Les images bouleversantes du 11ème voyage de François à l’étranger sont nombreuses et émouvantes, d’autant que le déplacement en Centrafrique était très dangereux en raison du contexte de violence où s’opposent rebelles de la Séleka, à majorité musulmane, et milices d’autodéfense anti-Balaka, composées de chrétiens et d’animistes.
L’audace de vouloir créer des liens d’amitié
La rencontre avec la communauté musulmane dans le quartier PK5 suscitait l’inquiétude au plan sécuritaire, et fut en réalité un des plus beaux moments selon Mgr Dieudonné Nzapalainga, l’archevêque de Bangui, connu à la fois pour son courage et sa bonté.
Le Saint-Père, accueilli avec chaleur, a choisi d’enlever ses chaussures pour se recueillir et prier en silence dans la mosquée. « Chrétiens et musulmans nous sommes frères », a-t-il dit, faisant ainsi taire les fauteurs de trouble au plan universel, et invitant « à travailler pour la réconciliation, la fraternité et la solidarité entre tous ».

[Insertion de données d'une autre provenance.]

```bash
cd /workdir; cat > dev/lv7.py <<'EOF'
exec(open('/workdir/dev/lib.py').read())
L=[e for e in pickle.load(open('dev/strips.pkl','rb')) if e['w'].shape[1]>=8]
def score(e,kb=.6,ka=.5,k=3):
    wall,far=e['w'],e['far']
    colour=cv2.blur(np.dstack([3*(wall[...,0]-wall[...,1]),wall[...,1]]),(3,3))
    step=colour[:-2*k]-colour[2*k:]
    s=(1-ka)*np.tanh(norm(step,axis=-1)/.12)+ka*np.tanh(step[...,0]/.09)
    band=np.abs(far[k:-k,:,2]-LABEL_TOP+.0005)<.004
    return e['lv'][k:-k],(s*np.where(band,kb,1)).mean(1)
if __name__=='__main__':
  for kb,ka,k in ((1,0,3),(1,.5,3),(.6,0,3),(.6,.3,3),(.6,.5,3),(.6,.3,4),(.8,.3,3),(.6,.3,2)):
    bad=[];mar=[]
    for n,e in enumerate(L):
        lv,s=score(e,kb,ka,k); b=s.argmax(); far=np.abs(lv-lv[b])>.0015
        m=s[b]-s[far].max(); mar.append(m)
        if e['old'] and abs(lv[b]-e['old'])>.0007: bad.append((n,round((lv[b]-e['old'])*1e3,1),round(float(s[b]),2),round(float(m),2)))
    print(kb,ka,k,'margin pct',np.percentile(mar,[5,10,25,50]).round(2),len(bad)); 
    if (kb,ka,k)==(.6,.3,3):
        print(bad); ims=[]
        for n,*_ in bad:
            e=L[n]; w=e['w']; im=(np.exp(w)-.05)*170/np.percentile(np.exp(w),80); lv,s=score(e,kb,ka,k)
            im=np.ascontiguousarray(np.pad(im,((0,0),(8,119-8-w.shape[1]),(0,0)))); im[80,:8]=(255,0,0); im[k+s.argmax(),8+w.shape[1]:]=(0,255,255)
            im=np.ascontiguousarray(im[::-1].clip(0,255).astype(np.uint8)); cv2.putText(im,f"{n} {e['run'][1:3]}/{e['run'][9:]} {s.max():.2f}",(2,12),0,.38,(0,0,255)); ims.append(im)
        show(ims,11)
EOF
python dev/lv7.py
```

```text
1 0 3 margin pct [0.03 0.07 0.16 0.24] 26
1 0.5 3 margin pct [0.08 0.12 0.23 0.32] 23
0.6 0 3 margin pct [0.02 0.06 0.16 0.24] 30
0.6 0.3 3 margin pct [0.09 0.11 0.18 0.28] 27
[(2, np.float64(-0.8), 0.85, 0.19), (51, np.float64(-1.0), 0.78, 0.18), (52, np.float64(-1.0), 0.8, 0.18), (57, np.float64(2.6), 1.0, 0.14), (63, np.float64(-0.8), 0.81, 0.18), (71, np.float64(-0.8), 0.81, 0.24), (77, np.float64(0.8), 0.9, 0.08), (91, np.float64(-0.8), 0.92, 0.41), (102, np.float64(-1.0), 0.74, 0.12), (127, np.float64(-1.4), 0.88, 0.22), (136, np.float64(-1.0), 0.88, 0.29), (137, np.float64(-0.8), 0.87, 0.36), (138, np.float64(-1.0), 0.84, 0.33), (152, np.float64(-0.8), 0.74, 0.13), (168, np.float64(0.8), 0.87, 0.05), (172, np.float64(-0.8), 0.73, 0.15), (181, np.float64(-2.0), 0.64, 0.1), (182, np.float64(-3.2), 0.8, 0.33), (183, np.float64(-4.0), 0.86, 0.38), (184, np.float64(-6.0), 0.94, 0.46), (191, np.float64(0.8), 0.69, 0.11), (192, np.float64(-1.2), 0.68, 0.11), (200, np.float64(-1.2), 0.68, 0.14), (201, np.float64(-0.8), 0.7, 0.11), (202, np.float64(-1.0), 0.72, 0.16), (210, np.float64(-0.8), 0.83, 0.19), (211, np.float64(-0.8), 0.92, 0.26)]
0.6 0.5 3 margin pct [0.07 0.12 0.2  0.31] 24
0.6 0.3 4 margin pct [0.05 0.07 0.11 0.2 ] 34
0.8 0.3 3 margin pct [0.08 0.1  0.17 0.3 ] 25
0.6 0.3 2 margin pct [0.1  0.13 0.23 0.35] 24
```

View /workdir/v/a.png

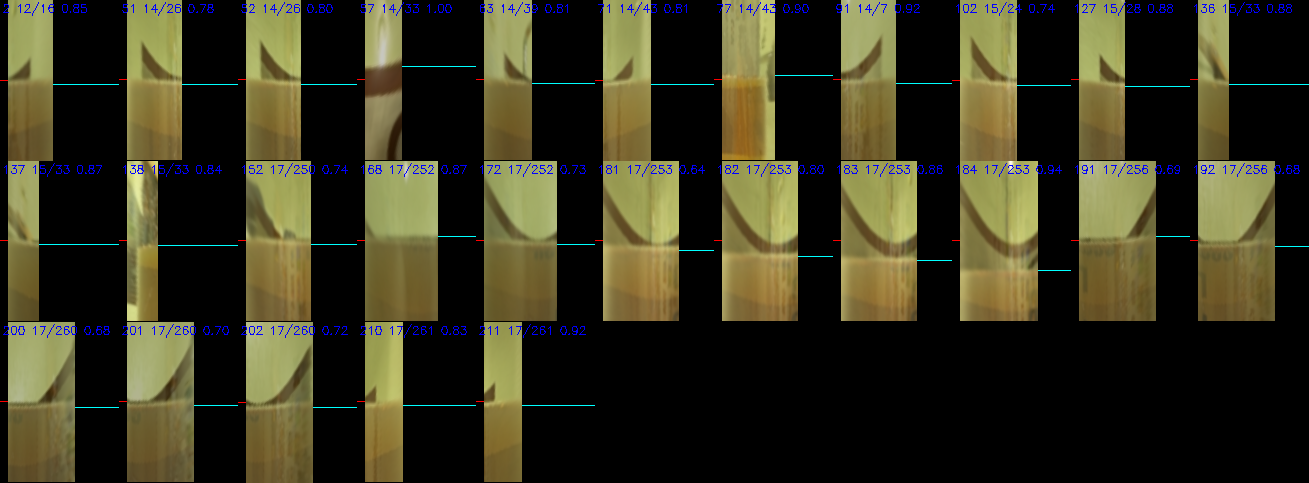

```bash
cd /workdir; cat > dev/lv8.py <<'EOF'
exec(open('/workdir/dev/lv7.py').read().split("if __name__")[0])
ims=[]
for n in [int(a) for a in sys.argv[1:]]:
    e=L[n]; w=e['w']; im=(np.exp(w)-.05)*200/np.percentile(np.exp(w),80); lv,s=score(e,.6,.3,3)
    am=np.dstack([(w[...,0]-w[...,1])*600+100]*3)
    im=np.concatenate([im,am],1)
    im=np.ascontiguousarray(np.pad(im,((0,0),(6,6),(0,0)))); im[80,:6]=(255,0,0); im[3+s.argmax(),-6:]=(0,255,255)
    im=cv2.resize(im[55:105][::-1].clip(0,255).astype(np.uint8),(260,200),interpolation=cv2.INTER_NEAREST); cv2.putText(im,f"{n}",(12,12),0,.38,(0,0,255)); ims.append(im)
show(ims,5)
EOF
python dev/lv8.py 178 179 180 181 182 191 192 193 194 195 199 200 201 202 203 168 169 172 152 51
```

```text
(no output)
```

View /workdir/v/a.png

Lors de sa dernière messe sur le sol africain, il a loué Dieu « pour l’audace qu’il met en nos âmes de vouloir créer des liens d’amitié, de dialoguer avec celui qui ne nous ressemble pas, de pardonner à celui qui nous a fait du mal, de nous engager dans la construction d’une société plus juste et plus fraternelle où personne n’est abandonné ».
Rejetant les manipulations de qui cherche à diviser pour régner, il nous appartient maintenant de diffuser ses paroles en les vivant aujourd’hui, en Europe comme au Moyen Orient et dans le monde entier.